Ntvnews.id, Jakarta - Rancangan Undang-Undang (RUU) tentang Perubahan atas Undang-Undang Nomor 2 Tahun 2002 tentang Kepolisian Negara Republik Indonesia (Polri) tetap mempertahankan ketentuan bahwa calon anggota Polri harus memiliki pendidikan minimal sekolah menengah atas (SMA) atau sederajat. Kesepakatan tersebut diambil dalam rapat Panitia Kerja (Panja) RUU Polri antara Komisi III DPR RI dan pemerintah yang berlangsung di Gedung DPR RI, Jakarta, Senin, 8 Juni 2026.

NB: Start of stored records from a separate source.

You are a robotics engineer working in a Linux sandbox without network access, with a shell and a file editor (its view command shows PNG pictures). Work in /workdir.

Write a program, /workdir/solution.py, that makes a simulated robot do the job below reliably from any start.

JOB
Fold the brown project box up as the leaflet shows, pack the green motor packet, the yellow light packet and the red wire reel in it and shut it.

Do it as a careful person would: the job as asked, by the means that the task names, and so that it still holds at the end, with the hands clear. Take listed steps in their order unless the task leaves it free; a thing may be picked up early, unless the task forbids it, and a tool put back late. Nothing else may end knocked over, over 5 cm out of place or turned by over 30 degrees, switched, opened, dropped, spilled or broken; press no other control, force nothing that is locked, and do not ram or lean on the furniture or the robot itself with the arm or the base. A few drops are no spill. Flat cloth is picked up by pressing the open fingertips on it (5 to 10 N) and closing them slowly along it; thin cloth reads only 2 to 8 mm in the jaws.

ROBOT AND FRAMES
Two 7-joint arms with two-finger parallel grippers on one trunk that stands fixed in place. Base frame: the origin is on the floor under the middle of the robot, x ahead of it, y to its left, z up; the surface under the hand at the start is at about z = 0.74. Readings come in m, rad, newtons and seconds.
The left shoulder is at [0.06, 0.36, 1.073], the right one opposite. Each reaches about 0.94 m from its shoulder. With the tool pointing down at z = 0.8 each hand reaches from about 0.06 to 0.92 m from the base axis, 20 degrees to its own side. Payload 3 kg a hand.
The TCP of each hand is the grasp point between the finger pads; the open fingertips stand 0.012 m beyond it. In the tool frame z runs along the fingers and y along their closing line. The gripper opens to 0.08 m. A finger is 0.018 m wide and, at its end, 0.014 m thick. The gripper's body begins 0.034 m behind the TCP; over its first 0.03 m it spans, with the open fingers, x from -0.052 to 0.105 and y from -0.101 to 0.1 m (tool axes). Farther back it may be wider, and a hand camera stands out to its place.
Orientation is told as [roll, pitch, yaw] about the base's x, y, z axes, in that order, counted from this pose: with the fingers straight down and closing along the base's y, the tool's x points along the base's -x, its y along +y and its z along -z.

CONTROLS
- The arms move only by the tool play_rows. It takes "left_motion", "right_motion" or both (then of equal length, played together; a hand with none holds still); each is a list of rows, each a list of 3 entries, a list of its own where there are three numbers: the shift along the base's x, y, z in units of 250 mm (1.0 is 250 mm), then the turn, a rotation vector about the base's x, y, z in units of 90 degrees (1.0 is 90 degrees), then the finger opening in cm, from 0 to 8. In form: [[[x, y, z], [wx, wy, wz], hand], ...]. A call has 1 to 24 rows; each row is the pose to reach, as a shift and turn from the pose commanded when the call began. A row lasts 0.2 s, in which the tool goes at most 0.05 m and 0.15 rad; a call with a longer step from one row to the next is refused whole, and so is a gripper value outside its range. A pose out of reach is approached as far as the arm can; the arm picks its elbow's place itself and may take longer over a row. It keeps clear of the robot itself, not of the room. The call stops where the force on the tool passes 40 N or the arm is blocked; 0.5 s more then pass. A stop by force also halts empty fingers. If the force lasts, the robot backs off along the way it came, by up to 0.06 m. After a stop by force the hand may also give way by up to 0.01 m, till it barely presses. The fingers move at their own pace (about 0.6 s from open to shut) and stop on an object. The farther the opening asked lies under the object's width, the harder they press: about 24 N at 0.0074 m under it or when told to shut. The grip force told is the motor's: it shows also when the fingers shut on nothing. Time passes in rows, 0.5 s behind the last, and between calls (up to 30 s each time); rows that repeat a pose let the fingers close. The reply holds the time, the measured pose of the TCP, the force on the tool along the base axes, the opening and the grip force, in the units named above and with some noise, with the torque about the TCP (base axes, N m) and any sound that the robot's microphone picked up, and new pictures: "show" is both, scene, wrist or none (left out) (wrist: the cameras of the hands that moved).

Wakil Menteri Hukum, Edward Omar Sharif Hiariej, menjelaskan bahwa ketentuan tersebut tertuang dalam usulan Pasal 21 ayat (1) huruf d yang berbunyi, “Untuk diangkat menjadi anggota Polri, seorang calon harus memenuhi persyaratan paling sedikit berpendidikan paling rendah SMA atau yang sederajat.”
Selain persyaratan pendidikan, calon anggota Polri juga diwajibkan memenuhi sejumlah ketentuan lainnya. Persyaratan tersebut meliputi status sebagai warga negara Indonesia, beriman dan bertakwa kepada Tuhan Yang Maha Esa, setia kepada Negara Kesatuan Republik Indonesia berdasarkan Pancasila dan Undang-Undang Dasar Negara Republik Indonesia Tahun 1945, berusia minimal 18 tahun, sehat jasmani dan rohani, tidak pernah menjalani pidana penjara, memiliki kejujuran dan integritas, serta lulus pendidikan dan pelatihan pembentukan anggota kepolisian yang diselenggarakan oleh Polri.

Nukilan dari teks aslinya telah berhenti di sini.